Even before the smart grid, there were many information technology challenges and struggles. Now, the data alone can overwhelm.  

Evolving technologies, including the smart grid, can provide electric power utilities with unprecedented capabilities for forecasting demand, shaping customer usage patterns, preventing outages, optimizing unit commitment and more. At the same time, these advances also generate unprecedented data volume, speed and complexity. One aspect of the smart grid evolution is the omnipresence of communications and information technologies (IT) to have better knowledge of the state of the grid and to make more efficient decisions.

To manage and use this information to gain insight, utilities such as Hydro-Québec must be capable of high-volume data management and advanced analytics to transform data into actionable insights.

When thinking about the smart grid, it is far from obvious the electric utility industry has all the answers on what IT architecture will support it. Even before the smart grid, utilities were struggling with IT challenges. But the smart grid brings the big-data dimension, which can make things even more challenging.

Institut de recherche Hydro-Québec,  smart grid
The GridWise Interoperability Context-Setting Framework as created the GridWise Architecture Council in 2008. The E+I graphic on the right illustrates the balance between electricity and information elements.

More and More Data

Big data is known as the four V’s. It is not only about massive amounts of data represented as volume, it is also velocity, variety and veracity. Velocity is the speed at which utilities get the data. A phasor measurement unit is a good example. Variety is the heterogeneity of the different sources of data. The last dimension of big data, but not the least, is veracity. The veracity of the data is about its accuracy and truthfulness. Improving the veracity of data requires minimizing the occurrence of different sources of errors. These sources are related to inconsistencies, duplication and missing data.

In a recent survey, IBM found one in three business leaders do not trust the information they use to make decisions. Gartner research shows that poor data quality is cited as the No. 1 reason for overrunning project costs. According to The Data Warehousing Institute, the cost of bad, or dirty, data exceeds US$600 billion for U.S. businesses annually. In an infographic, InsightSquared stated the following:

  • Data quality best practices can boost revenue by 66%.
  • Poor data quality across business and government costs the U.S. economy $3.1 trillion a year (insidearm.com).
  • Data quality is a barrier for adopting business intelligence/analytics products for 46% of survey respondents.

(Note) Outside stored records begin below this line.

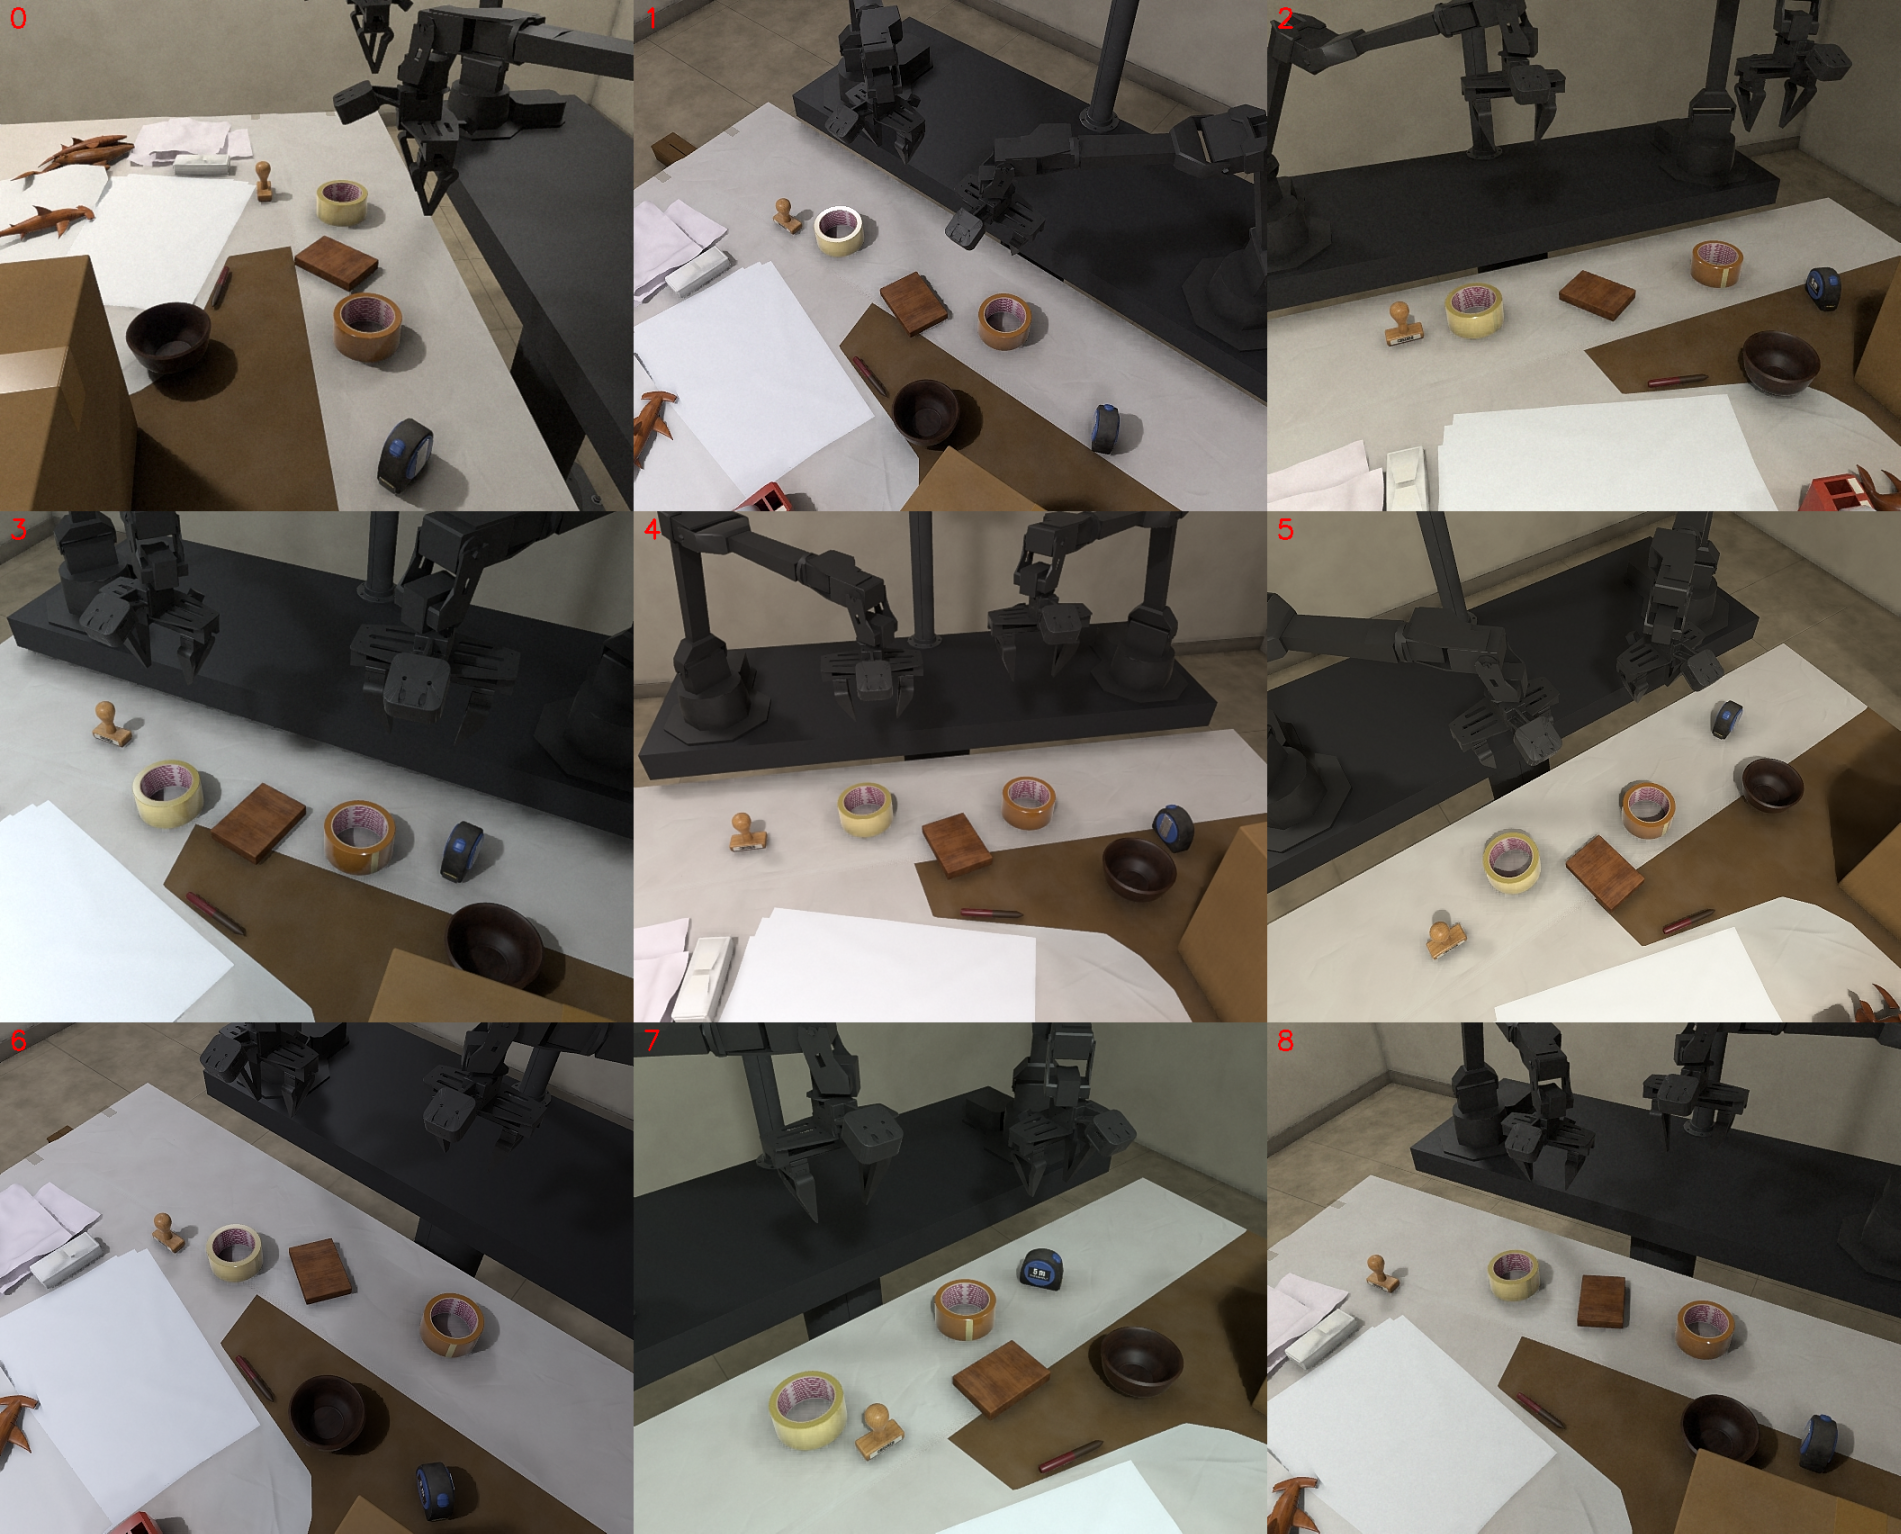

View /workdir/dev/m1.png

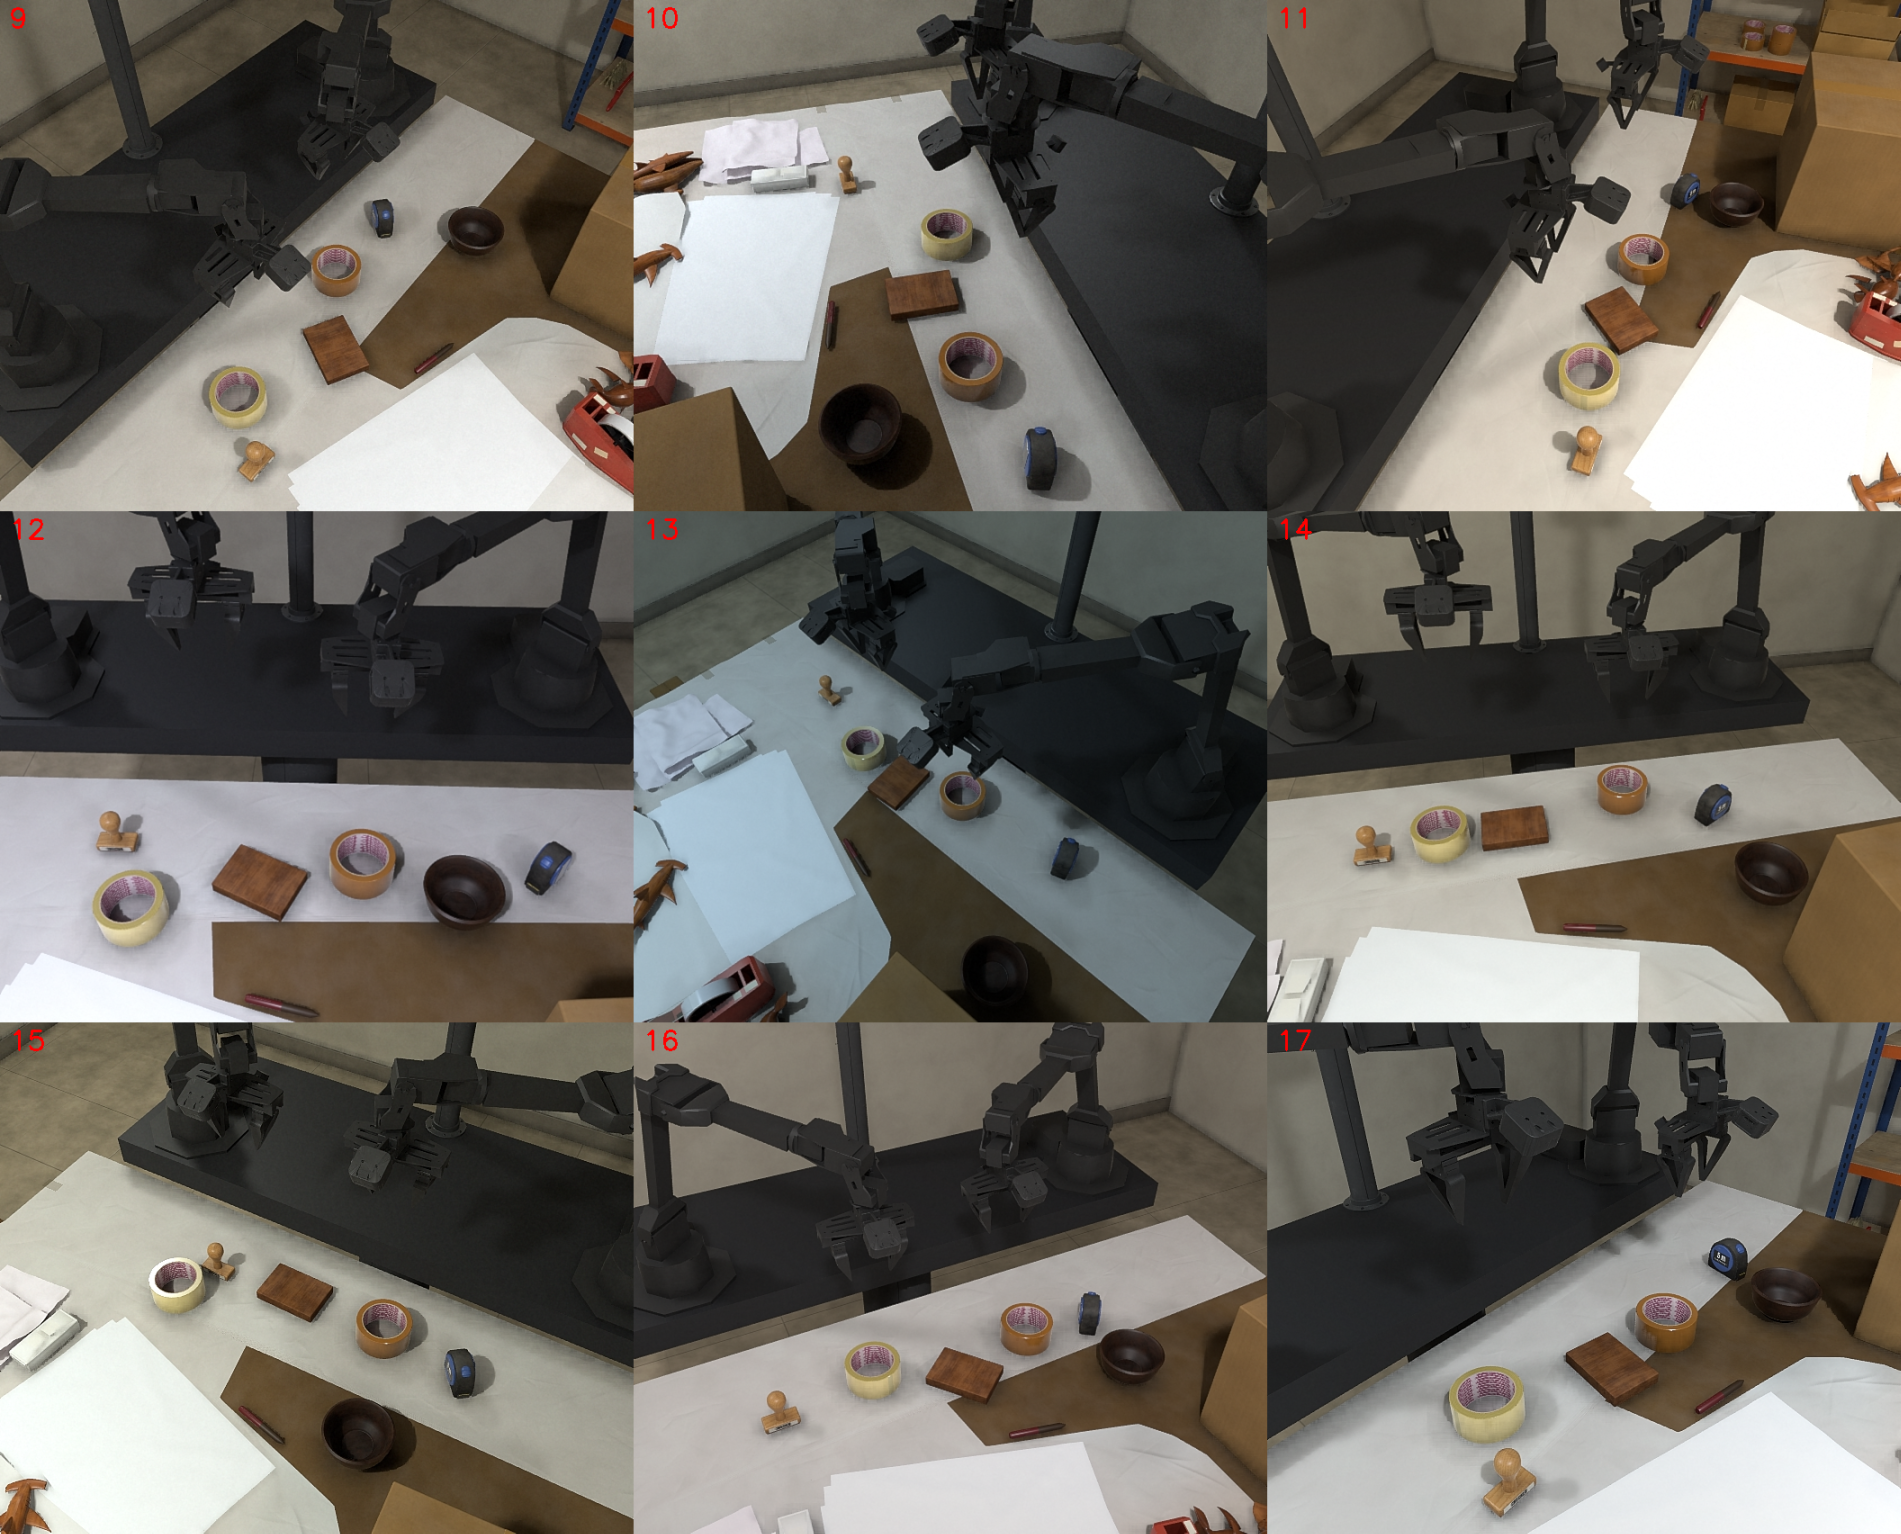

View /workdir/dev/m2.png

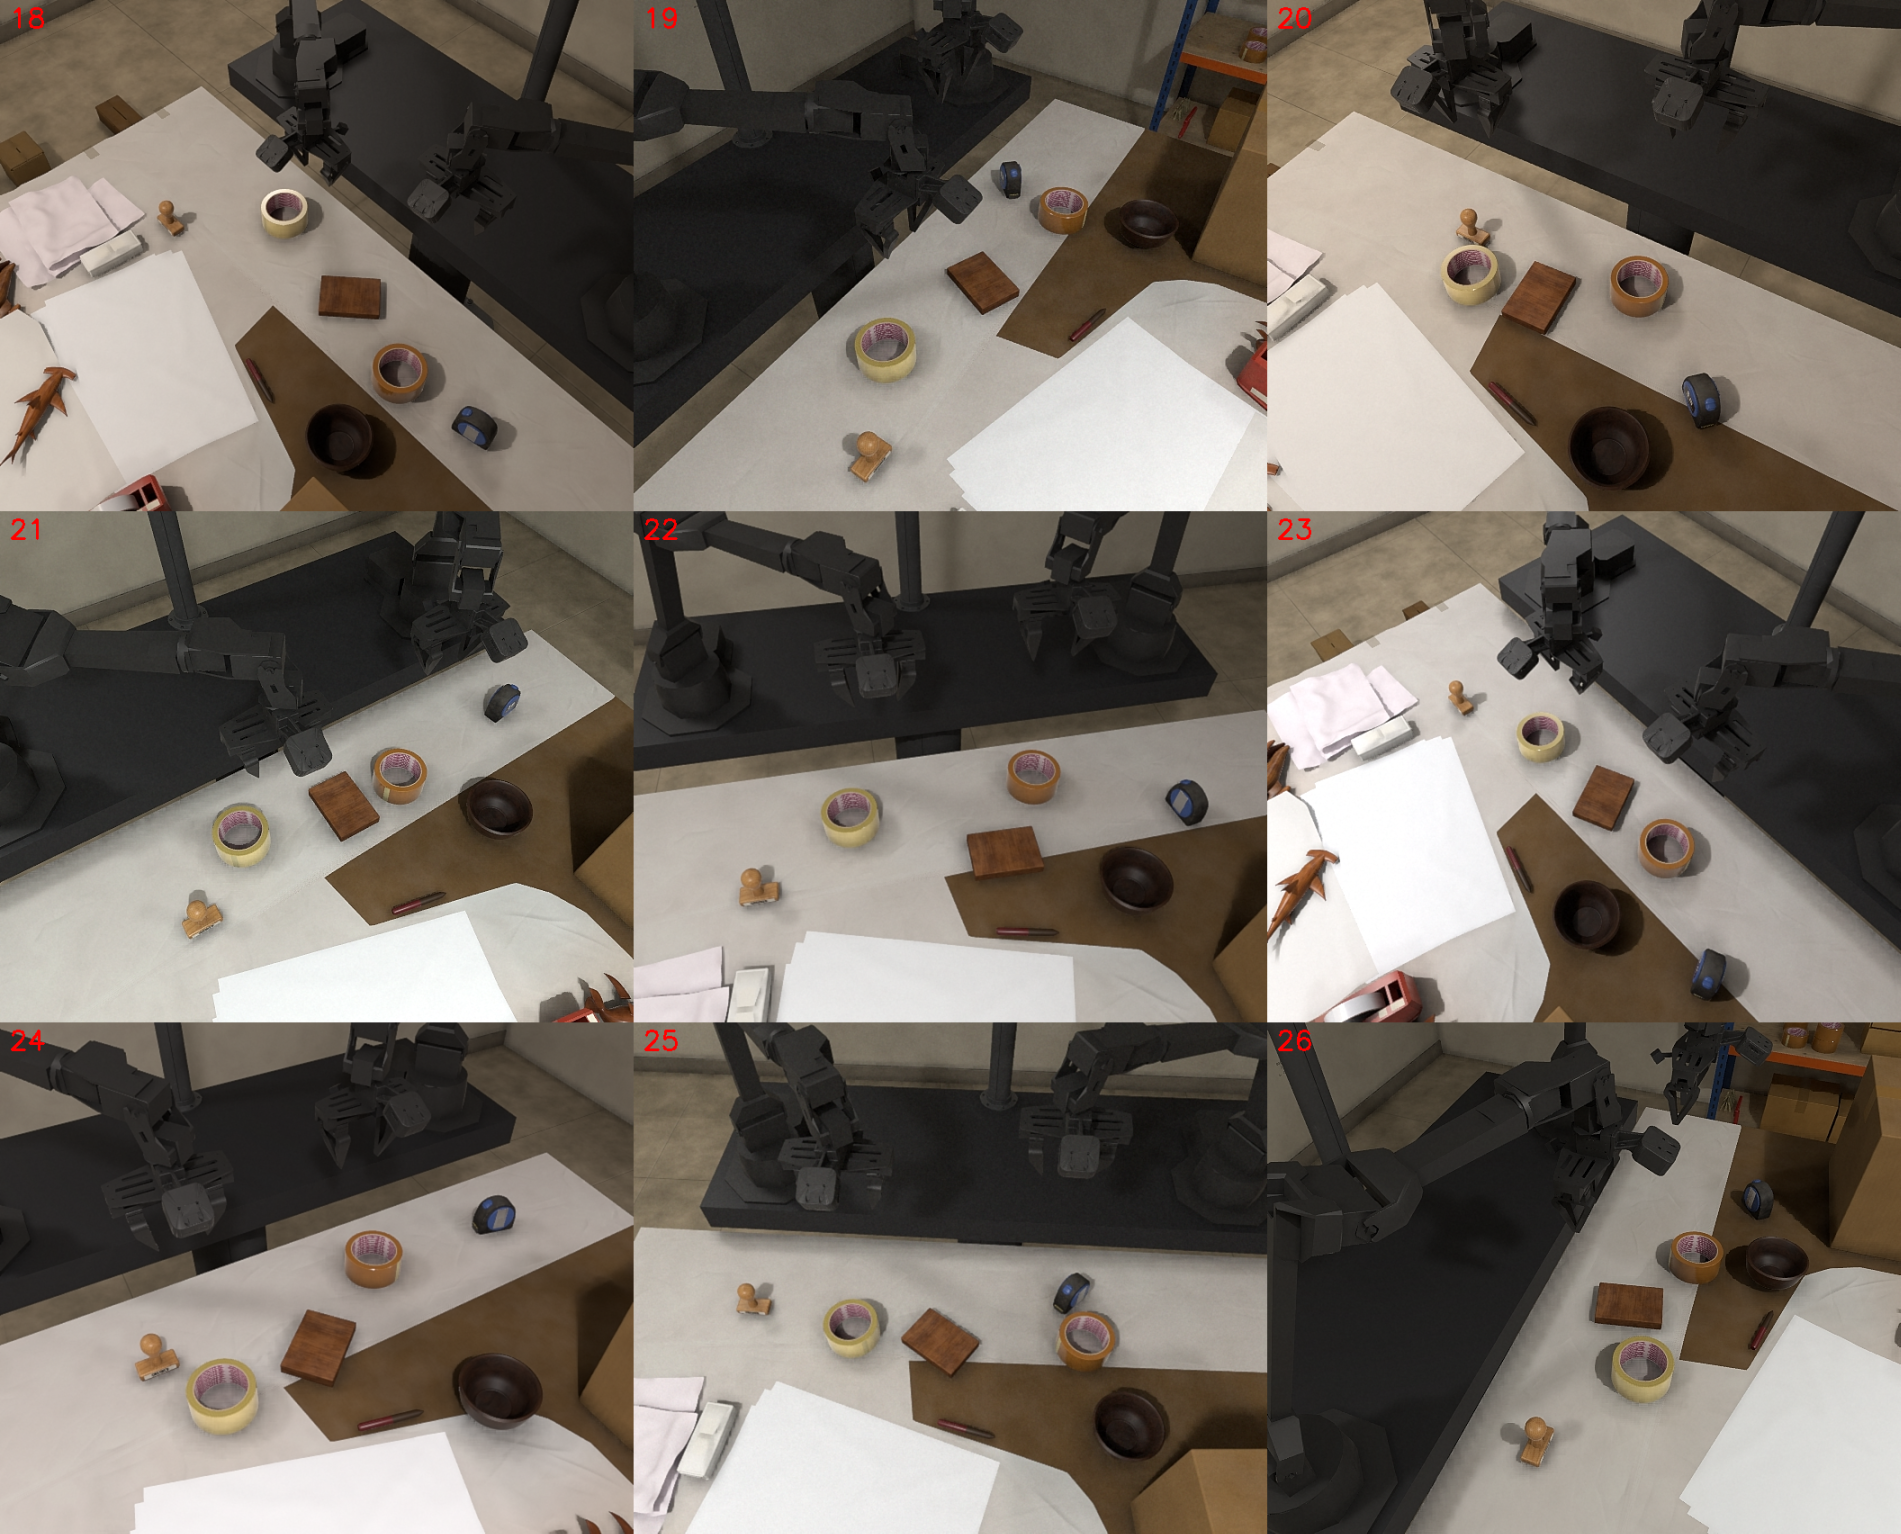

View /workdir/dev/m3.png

Electric power utilities need accurate data and cross-sectional information to make valuable business decisions. Building an enterprisewide unified information view is a complex task because of the heterogeneity and lack of consistency in the different sources. Still, decision makers need only one version of the truth. How can common ground be reached?

Institut de recherche Hydro-Québec,  smart grid
This architecture focuses on metadata first to leverage value embodied in the existing system while promoting interoperability and integration.

Integrating all Forms of Information

Exchanging information between systems is a lot like communication between two individuals using different phones. Many layers of interoperability are involved. First, a technical level of interoperability brings the information from one system to another. A lot of IT solutions cover this area; an integration bus (ESB) is one of them. For many utilities, reaching technical interoperability is not a major issue. In comparison, the phone has perfect technical interoperability. One can call anybody, anywhere, using any kind of device, and it will work.

But is that sufficient? If the two people do not speak the same language, there will be no information exchange. The same concept applies to systems. To exchange information between applications, more than technical interoperability is needed; semantic interoperability is needed. Semantic interoperability is composed of a common language called ontology and semantic technologies.

Electric power utilities have one of the most complete ontology: the International Electrotechnical Commission (IEC) common information model (CIM). The IEC CIM is defined through a set of IEC international standards, mainly 61970-301 and 61968-11. The first version was standardized in 2003 and now contains more than a thousand concepts covering generation, transmission and distribution.

In addition to ontology, technologies also are well suited to address the semantic interoperability layer. These are the semantic technologies, a complete set of World Wide Web Consortium (W3C) standards well supported by software vendors (for example, Oracle Spatial and Graph or IBM DB2).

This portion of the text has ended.